108teen

Lets just say you finally washed that thing that holds in the foam mattress pad that sits on top of your mattress but under your bodies. Lets just say it looked a little crusty. Let’s just say you unzipped that shit and pulled out the gigantic California king foam pad and half of it was yellow and let’s just say you wondered why it looked like it was a urine sponge and lets just say you thought, ‘I sleep on that shit’ and lets just say you thought ‘is half of it SUPPOSED to be yellow?’ and let’s just say you thought, ‘yes. Of course’ before folding it’s squishiness in half and shoving it on top of your elliptical machine.

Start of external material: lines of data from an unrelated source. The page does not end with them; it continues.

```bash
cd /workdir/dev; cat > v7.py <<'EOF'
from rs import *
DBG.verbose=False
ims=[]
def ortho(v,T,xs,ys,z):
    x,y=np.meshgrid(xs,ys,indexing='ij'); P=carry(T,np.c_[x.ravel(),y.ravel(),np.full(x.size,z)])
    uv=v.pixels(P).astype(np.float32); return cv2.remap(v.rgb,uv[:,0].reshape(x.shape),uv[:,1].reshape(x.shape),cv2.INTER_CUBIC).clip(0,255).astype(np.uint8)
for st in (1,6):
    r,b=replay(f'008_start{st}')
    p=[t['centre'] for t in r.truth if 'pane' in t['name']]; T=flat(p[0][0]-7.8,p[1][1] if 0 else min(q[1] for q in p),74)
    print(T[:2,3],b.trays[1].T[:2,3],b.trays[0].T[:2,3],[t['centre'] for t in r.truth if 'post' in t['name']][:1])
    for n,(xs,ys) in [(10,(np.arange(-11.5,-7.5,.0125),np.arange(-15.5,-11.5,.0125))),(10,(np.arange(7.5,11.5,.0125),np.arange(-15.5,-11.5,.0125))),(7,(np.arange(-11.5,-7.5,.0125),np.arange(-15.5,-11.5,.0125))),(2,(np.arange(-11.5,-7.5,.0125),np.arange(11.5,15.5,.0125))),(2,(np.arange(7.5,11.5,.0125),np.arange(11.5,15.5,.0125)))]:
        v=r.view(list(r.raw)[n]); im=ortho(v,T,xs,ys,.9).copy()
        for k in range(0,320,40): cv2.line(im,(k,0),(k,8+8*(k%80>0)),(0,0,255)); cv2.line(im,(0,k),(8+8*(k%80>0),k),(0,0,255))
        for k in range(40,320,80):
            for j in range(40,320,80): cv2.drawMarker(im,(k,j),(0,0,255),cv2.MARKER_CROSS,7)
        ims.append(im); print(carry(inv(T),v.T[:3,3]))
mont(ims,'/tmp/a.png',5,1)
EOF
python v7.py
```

Let’s just say that later when you went to put it back into the white thing that holds it to your mattress it wouldn’t fit. Let’s just say you struggled to shove it back inside the thing you took it out from only an hour earlier and it was humanly impossible. Let’s just say it was like unringing a bell. let’s just say you were breaking a sweat trying to squish this urine spongue fuckface back into its sparkling white coverlet zippered condom dealie and let’s just say your back was giving out and let’s just say that yes, that was your back that just went, let’s just say, ow, fuck, owfuck my back ow. Let’s just say you gave up three times before actually giving up so lets just say that means you gave it the old college try whatever that means. Let’s just say that nobody with a penis, ahem, would help you. Let’s just say you took a nap under that shit eventually literally.


Let’s just say that nightfall was approaching and let’s just say you had to try ‘once more’ because let’s just say ‘there is only one bed available for where to sleep in’. and let’s just say that you tried again even though you couldn’t bend over properly because your back was still fucked up and let’s just say you were sweating with the effort so let’s just say you made sure everyone was ‘occupied’ and let’s just say you went to the kitchen and let’s just say you got a pair of big industrial scissors and let’s just say you smuggled the scissors to the bedroom and let’s just say you wanted to end this hours long struggle and let’s just say you locked the door and let’s just say you cut a foot of length off of the foam pad and let’s just say you quickly put it under the bed because lets just say you couldn’t throw it away because lets just say you would be ‘caught’ and let’s just say that foam thing now zipped right up into the white zippered holder thing and let’s just say you put those clean sheets all over the mattress pad thing and let’s just say you put the comforter and blankets on and let’s just say someone saw the nicely made clean bed and said, ‘wow you finally got it in there’ and let’ s just say I said, ‘yer goddamn fuckin right I did’ and let’s just say I still have to find a way to throw out the 1’ x 6’ length of foam that is still under the bed into the garbage bin outside because let’s just say ‘I don’t want to be caught in my failure’ even though, lets just say, my solution was beyond awesome.